The solution
A safe AI mentor for inclusive local governance
The mentor helps users understand procedures, prepare civic communication, and learn safe AI habits while keeping clear limits and escalation rules.
AI is transforming public life - but not everyone is included
The issue
Before introducing the tool, look at the gaps. These are the everyday barriers that keep local civic actors from participating fully - even when the rights and procedures are clearly on their side.
What it produces
How AMSA responds
Confidence gap
Elected women and local actors want to participate more actively, but lack preparation support, clear procedures, or confidence in formal spaces.
Structured preparation: questions, respectful institutional wording, and a verification list before each session.
Information gap
Citizens and CSOs often don't know how advisory bodies, petitions, council sessions, or access-to-information procedures actually work.
Clear explanations of channels and steps, anchored in the Constitution and Organic Law 113.14, in the user's own language.
Language gap
Governance information is technical, formal, or inaccessible to people who need Arabic, Darija, Amazigh-sensitive wording, or simplified explanations.
Native Darija understanding, plain-language explanations, and respectful institutional Arabic when needed.
Trust and safety gap
Without safeguards, AI can generate misinformation, expose private data, or produce answers that sound official but were never verified.
Source-backed answers, verification prompts, no personal data collection, and explicit escalation when expertise is required.
Grounded in trusted civic references, with clear limits
Responsible-use promise
AMSA is designed for civic and procedural guidance. It helps users understand, prepare, and verify. It does not replace lawyers, public authorities, or official administrative decisions.
Provide clear limits - never present uncertain answers as official decisions
Encourage source verification - every answer points to its legal basis
Protect users from unsafe sharing of personal data
Guide users toward human support when expertise or institutional verification is needed
Respect the user's language register - Darija, Arabic, French, English
Meet AMSA: your digital mentor for accountability and civic participation
Practical civic and digital guidance
AMSA combines trusted local governance content, practical AI literacy, human-centered co-design, and clear responsible-use safeguards.
AMSA provides civic and procedural guidance based on trusted sources, with clear escalation rules for cases requiring legal or institutional verification.
Understand procedures
Simplify local governance procedures, advisory bodies, petitions, and council preparation.
Prepare communication
Draft civic messages, questions for meetings, advocacy notes, and accessible explanations.
Use AI safely
Learn privacy, source verification, misinformation awareness, and limits of AI-generated answers.
Know when to escalate
Identify when to seek human expertise or institutional support - and distinguish sensitive cases that require legal verification or expert consultation.
Grounded in Morocco’s local governance framework
Legal and civic reference base
AMSA-AI was scoped around official Moroccan civic and procedural sources already contained in the project corpus. These sources help AMSA explain participation channels, council preparation, petitions, advisory bodies, gender-sensitive planning, and access to information.
This reference base supports civic and procedural guidance only.

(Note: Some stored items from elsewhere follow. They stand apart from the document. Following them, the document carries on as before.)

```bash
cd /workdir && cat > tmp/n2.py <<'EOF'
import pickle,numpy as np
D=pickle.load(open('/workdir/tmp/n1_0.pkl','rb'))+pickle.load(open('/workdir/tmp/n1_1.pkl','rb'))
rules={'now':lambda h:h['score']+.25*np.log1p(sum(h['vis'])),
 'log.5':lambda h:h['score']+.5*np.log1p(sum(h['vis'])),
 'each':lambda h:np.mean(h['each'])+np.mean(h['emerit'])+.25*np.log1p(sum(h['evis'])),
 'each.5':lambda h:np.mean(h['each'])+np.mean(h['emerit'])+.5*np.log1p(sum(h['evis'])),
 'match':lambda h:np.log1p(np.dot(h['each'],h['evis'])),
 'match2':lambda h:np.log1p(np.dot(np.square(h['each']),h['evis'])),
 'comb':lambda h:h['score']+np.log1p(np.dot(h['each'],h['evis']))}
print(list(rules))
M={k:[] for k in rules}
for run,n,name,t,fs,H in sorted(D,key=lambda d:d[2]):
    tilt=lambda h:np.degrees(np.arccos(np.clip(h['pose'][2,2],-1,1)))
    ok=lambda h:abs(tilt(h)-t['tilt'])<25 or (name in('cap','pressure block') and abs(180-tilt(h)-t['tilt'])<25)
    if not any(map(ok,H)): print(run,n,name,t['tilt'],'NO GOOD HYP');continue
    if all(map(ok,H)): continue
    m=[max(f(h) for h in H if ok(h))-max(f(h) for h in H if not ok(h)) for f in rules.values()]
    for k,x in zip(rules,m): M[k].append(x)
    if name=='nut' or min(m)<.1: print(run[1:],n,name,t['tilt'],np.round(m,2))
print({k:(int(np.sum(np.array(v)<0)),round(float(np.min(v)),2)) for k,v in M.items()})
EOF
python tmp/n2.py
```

It does not turn AMSA into a lawyer, public authority, or source of binding legal advice.
Constitution of Morocco 2011
Reference point for equality, participatory democracy, territorial governance, youth participation, and access to information.
Organic Law 113.14 on communes
Core source for commune councils, sessions, advisory mechanisms, petitions, local procedures, and citizen participation.
Organic Laws 111.14 and 112.14
Regional, prefectural, and provincial governance context for territorial collectivities beyond the commune level.
Petitions and participatory mechanisms
DGCT guides and procedural material for petitions, advisory bodies, civic participation, and public communication.
IEECAG and gender approach
Manuals and planning guides on equity, equal opportunities, gender approach, and advisory-body participation.
Constitution Article 19 and parity
The equality cornerstone: women and men hold equal civil, political, economic, social, and environmental rights, with the State committed to parity through the dedicated authority (APALD).
Gender-responsive budgeting
Gender-responsive budgeting (BSG), anchored in Organic Finance Law 130.13, frames how local plans and budgets turn equality into funded, inclusive measures.
Access to information references
Civic literacy references around the constitutional right to information and Law 31.13 in participation guidance.